Why could this not be extended to all changing rooms? And make swimming pools & gyms “costumes optional”? Really, where is the problem. What do you mean “It’s not nice!”; “It would be a rampant orgy” or “There’ll be two rapes an hour”? That’s just rubbish. Think about it …
- Give or take the odd scar (and scars tell interesting stories), we all know what’s under your t-shirt and jeans, my t-shirt and jeans. So we can hardly claim to be surprised.

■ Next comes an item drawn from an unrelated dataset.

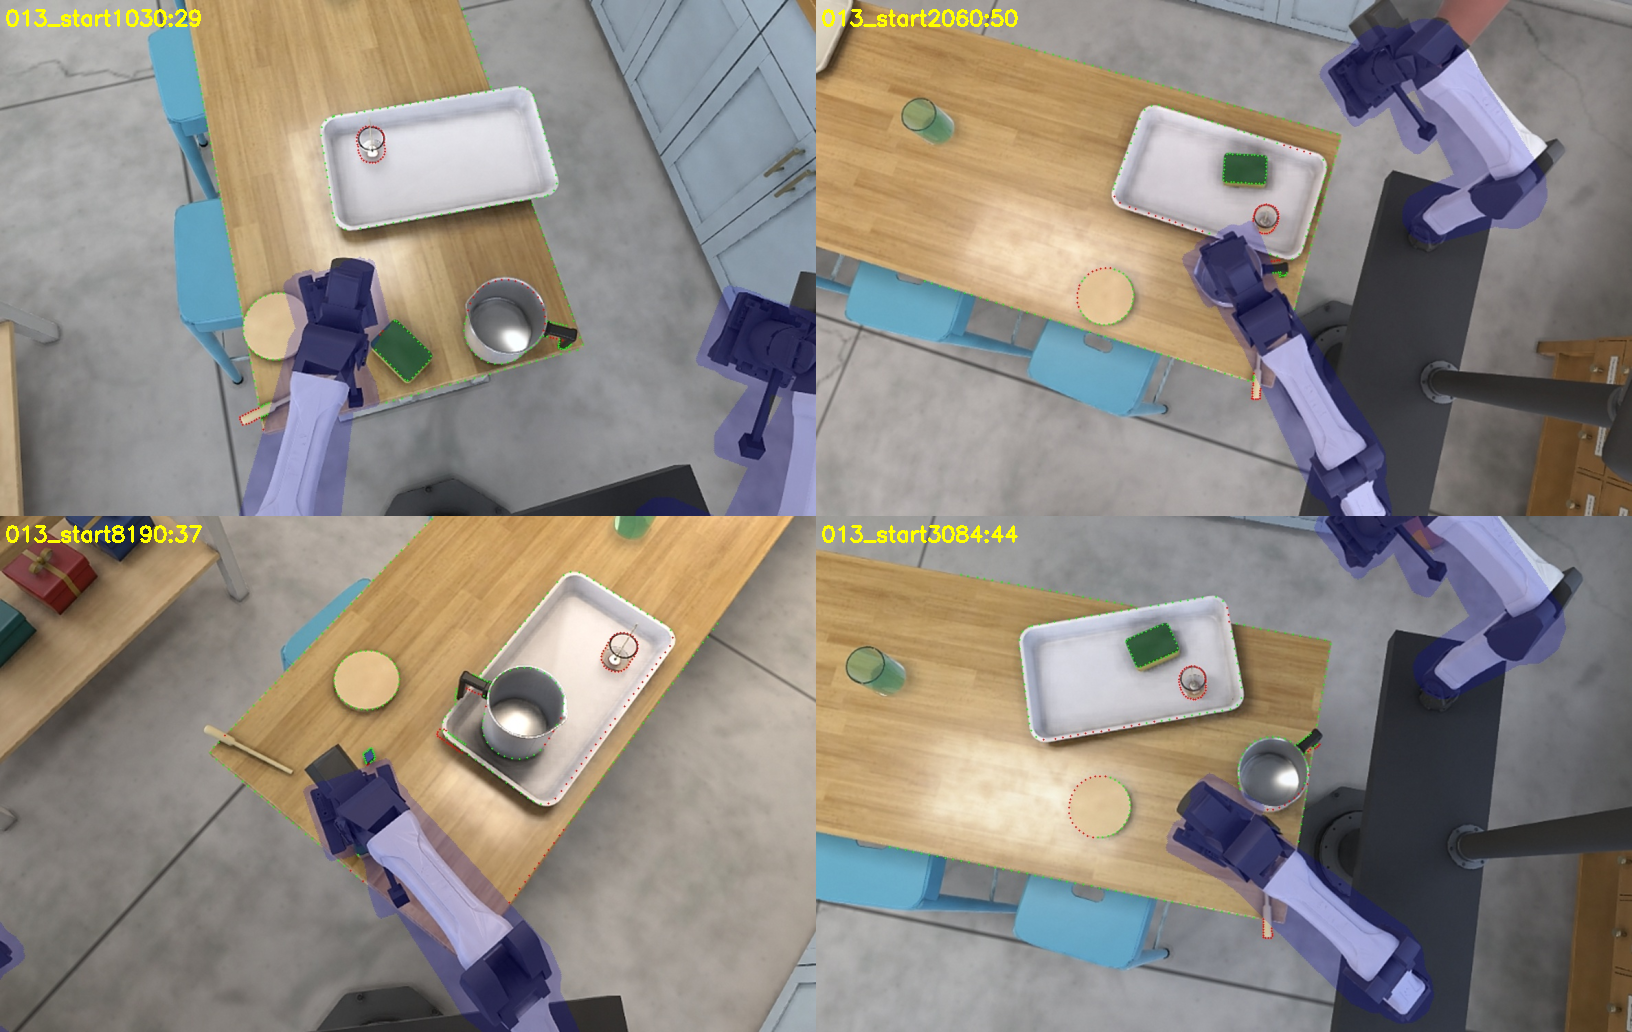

- We all know that people have hairy bits, and some people shave them – just like some men shave their faces and others have beards.
- We all know that women have periods, get pregnant, go through the menopause; and we all know men have erections (sometimes involuntary). Again, we can hardly claim to be surprised.
- At some point in our lives (and for many of us, most of our lives) we’re going to live with, or at least flat share, with someone of the opposite sex – even the homosexuals (of both genders) and asexuals are likely to do so somewhere along the way. So we have “domestic exposure” to the opposite sex in a non-partnered, non-family, situation, and it isn’t a sexual free-for-all.
- We have to live and work in a mixed community. And, if we think about it at all, we all recognise that clothing is actually much more sexual than nudity. Men are not rampant sex maniacs; neither are women. Nudity is much more boring than clothing; and a great social leveller – no fashion etc.
Yes, of course we would have toilet cubicles with doors, and maybe even a few cubicles for those who feel an overwhelming need for modesty when changing (transgender people in transition, perhaps). Beyond that where is the need? Really?
OK I’ll buy that it would be strange at first and take time for people to become accustomed; but over time, as younger generations are increasingly brought up this way, and the rest of us adjust, it would be a natural part of life. Think how the Scandinavians find mixed saunas perfectly normal.
And from there it would be only a short step to the acceptance of public nudity as a lifestyle choice.